My name is Amy Michelle Pipkin. In my 19 years I’ve been to 5 countries, gotten an Associate’s degree in Business, and learned the difference between the French verbs “aller” and “revenir”. Sometimes I feel like I don’t have a story because I grew up in a Christian home, stayed involved throughout junior high and high school, and to this day my entire life revolves around Jesus and my church family. But I know my story counts to Jesus, so here it is.
High school was easy for me. I expected college to be more challenging, but basically something I didn’t have to worry about. A side project. My first semester wasn’t too bad, though I struggled with math but that’s normal, right? As finals approached, I realized just how little time I put into studying in high school. I made it through okay (College Algebra gave me my first B) and moved on. That spring semester, and the two semesters after that, showed a pattern in my life. Start the semester with good intentions, fail to put any time or effort into my classes, still somehow manage to keep most of my grades A’s, fall apart with stress in the month surrounding finals, disappoint myself with at least one class, vow to do better, and repeat.
When I say fall apart with stress, it was almost literal. My close friends could tell you some stories. I was exhausted all the time, I couldn’t stop myself from crying over the smallest things. Anything slightly critical that someone said to me would stay with me for weeks, repeating itself in my mind. I would wake up the morning with a sore jaw and teeth marks on my tongue from clamping my jaw together in my sleep. Some days I would literally just sit and cry because I couldn’t get my life together. And it happened at the end of every semester.
You’ve heard of procrastination, but I’m an expert at it. I never started anything (despite my best intentions otherwise) until the night before it was due. Sometimes the morning of. Somehow, inexplicably, I started to get better grades when I did procrastinate than when I didn’t. I was keeping my grades up, but at the expense of stress I had never imagined. Over and over again I pushed to the back of my mind my to-do list so I could enjoy what I was doing instead.
My friends tried to help me. They yelled at me, told me to go home to do my homework, whatever they could, but I always had an excuse. “I have plenty of time.” “I started it yesterday, it’s almost done.” “It’s not even that hard, I’ll do it later…” Eventually, I knew I couldn’t keep this up. I didn’t even want to stay like that, but I knew it would take a lot of effort to change my pattern. So I started studying. I spent HOURS a night in Starbucks, just doing homework. This was completely new to me. I honestly didn’t know how to study for a test. Fall of 2013 I changed how I saw school. My grades had started to determine how I saw my intelligence, and even though I knew I had to change that perspective, it was true in the sense of how much effort I was putting in.
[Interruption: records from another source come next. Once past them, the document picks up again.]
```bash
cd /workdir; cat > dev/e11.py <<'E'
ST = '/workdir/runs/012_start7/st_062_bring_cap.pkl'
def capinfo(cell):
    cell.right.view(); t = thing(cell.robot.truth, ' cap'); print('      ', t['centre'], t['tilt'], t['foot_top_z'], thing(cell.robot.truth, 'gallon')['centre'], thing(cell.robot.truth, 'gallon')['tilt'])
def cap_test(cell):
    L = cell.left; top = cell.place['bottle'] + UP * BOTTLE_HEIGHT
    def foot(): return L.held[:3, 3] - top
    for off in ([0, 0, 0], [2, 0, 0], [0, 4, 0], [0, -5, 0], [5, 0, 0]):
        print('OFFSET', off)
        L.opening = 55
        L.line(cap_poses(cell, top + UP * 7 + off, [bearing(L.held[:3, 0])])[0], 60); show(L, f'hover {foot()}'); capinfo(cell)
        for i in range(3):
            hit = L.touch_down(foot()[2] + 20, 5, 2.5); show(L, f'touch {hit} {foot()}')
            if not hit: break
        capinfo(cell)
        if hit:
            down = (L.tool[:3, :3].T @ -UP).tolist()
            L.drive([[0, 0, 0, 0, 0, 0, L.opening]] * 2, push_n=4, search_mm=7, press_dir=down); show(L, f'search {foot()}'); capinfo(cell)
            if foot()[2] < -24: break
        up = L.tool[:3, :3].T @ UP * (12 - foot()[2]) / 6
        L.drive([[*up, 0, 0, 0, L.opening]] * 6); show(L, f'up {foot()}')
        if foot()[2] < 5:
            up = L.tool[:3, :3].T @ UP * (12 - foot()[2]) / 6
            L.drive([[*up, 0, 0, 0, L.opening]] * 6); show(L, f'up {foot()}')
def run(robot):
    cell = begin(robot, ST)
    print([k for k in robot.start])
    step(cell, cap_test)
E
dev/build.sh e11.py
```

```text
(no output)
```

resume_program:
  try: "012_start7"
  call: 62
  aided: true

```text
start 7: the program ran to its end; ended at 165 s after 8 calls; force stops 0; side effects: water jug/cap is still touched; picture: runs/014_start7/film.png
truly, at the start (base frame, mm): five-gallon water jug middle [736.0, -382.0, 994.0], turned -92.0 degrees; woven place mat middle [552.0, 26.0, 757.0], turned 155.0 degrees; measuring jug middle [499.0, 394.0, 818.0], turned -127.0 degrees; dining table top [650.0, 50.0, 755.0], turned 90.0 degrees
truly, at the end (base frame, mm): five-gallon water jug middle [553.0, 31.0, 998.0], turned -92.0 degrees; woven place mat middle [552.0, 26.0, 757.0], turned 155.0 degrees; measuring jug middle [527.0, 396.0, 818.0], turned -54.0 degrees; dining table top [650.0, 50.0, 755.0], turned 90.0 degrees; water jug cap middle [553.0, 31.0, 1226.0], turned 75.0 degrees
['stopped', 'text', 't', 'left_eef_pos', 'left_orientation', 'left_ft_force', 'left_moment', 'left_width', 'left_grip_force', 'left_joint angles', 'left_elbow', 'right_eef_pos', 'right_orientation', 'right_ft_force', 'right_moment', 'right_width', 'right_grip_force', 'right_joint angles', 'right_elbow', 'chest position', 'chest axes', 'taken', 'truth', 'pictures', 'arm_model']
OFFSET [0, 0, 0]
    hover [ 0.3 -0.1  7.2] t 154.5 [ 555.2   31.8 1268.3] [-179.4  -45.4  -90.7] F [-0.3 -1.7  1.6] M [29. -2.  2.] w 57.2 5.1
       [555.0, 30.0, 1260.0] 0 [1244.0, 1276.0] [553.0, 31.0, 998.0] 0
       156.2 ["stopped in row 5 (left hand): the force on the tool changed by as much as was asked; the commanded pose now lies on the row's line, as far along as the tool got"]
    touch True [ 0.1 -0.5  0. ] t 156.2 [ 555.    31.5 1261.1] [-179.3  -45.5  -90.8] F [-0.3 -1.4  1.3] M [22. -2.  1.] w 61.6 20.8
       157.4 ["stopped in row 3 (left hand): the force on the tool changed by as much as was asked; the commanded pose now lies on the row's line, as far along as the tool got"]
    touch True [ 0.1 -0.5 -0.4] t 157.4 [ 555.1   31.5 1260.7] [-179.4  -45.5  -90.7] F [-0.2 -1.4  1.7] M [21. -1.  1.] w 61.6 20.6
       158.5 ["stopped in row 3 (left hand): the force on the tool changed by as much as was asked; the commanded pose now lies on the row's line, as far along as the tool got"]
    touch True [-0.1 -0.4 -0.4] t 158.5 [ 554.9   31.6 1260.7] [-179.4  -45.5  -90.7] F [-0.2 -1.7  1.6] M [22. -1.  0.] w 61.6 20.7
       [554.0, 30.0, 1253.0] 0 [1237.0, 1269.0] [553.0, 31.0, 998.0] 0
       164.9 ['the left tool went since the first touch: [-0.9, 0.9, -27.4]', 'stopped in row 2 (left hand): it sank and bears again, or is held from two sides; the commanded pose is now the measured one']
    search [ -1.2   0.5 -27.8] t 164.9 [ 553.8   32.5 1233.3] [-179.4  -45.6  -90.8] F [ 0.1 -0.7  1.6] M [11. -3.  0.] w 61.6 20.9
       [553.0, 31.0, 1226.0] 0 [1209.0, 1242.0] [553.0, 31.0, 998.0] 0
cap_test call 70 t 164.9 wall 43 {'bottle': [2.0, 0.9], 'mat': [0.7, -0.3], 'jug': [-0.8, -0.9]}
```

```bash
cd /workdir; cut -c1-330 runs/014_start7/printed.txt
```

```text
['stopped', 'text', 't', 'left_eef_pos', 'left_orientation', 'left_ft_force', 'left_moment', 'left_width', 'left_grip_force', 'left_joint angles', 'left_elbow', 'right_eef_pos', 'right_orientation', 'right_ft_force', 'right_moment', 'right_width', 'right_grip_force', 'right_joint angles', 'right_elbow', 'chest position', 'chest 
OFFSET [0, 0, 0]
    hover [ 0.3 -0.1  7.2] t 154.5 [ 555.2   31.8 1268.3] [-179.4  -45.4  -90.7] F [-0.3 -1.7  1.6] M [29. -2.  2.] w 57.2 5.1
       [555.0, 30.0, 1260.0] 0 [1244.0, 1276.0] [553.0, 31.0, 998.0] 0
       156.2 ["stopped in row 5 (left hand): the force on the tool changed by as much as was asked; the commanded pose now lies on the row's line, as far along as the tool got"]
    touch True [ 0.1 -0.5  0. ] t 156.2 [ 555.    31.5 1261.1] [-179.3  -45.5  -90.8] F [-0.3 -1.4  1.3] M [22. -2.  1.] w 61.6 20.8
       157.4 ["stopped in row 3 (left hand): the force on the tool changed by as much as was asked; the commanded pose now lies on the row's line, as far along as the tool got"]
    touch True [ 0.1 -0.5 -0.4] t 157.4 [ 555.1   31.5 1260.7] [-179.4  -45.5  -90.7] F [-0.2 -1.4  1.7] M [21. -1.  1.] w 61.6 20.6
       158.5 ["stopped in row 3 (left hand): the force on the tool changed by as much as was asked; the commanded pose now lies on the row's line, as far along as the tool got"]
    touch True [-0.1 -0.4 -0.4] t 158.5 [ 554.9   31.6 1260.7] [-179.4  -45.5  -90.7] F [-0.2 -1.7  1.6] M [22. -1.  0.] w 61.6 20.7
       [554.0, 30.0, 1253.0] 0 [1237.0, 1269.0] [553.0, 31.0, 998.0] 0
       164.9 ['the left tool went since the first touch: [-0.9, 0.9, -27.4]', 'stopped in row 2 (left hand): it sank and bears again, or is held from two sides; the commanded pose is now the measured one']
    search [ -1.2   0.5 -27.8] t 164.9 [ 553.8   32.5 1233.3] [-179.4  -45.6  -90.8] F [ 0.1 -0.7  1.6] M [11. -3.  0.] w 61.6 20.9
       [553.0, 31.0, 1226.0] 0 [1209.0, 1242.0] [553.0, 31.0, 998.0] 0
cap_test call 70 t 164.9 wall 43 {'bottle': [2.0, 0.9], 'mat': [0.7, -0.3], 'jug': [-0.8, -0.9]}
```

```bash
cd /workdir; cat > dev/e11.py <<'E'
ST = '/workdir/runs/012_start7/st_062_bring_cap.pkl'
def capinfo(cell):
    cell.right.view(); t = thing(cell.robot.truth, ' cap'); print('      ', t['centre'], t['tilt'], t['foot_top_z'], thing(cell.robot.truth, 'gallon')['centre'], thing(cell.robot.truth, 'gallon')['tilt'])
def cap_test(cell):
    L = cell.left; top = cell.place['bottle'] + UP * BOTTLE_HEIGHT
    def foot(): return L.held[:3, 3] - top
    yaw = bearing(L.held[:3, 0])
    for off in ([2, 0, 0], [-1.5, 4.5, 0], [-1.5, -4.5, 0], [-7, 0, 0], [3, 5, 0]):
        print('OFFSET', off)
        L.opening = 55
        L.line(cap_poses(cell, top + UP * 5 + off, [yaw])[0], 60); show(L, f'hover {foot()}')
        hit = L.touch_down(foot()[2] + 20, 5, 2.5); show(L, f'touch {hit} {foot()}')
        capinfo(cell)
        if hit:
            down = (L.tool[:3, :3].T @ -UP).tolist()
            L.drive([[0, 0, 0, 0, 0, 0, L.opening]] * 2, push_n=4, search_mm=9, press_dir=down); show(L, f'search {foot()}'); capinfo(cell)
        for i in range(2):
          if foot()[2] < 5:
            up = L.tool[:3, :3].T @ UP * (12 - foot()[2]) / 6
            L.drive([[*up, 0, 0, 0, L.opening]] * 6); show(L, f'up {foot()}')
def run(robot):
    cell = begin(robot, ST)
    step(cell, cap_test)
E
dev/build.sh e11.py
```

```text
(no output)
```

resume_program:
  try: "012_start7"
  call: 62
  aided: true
That semester was different. I got all As, for the first time in college. But I was still stressed. I still cried, still slept with my jaw clamped, still felt unorganized. I put so much effort into school that I stressed myself out in the opposite way. Long story short, in the next spring semester I ended up with 4 A’s, and a B. Still angry about that one. But, when it came to finals, I wasn’t stressed. The crying never came, and I could sleep peacefully. Honestly, I had no idea what had happened. I couldn’t explain it. I had stopped praying for peace, and it came when I least expected it. I don’t know why God works the way He does, but here’s what I do know: My God can answer prayer, but sometimes He waits until we put forth effort to make something happen. If I really care about something, I’ll give my time and energy to get it. And the best way to do this is with God. Giving human effort without God’s help is just struggling uselessly.
So, if you deal with anything I’ve said, here’s my advice.
Tell someone everything. Don’t hide how far behind or unprepared you are. Be honest with someone who will force you to change. For me, it was my youth pastor.
Give your time. If there’s anything I’ve learned, it’s that you can’t make a change in your life if you keep acting the way you’ve always acted. Spend hours in Starbucks!!
Keep God present in your life. Pray over your stress, and your studies. Start off your study time by reading your Bible. There’s nothing more important than Him.
I’ve done plenty of cool things in my life, but I’ll always treasure the fact that in the fall of 2013, I got straight A’s because I worked for it. And in the spring of 2014, God gave me peace from my stress because He loves me. There’s more to my story, but je dois aller.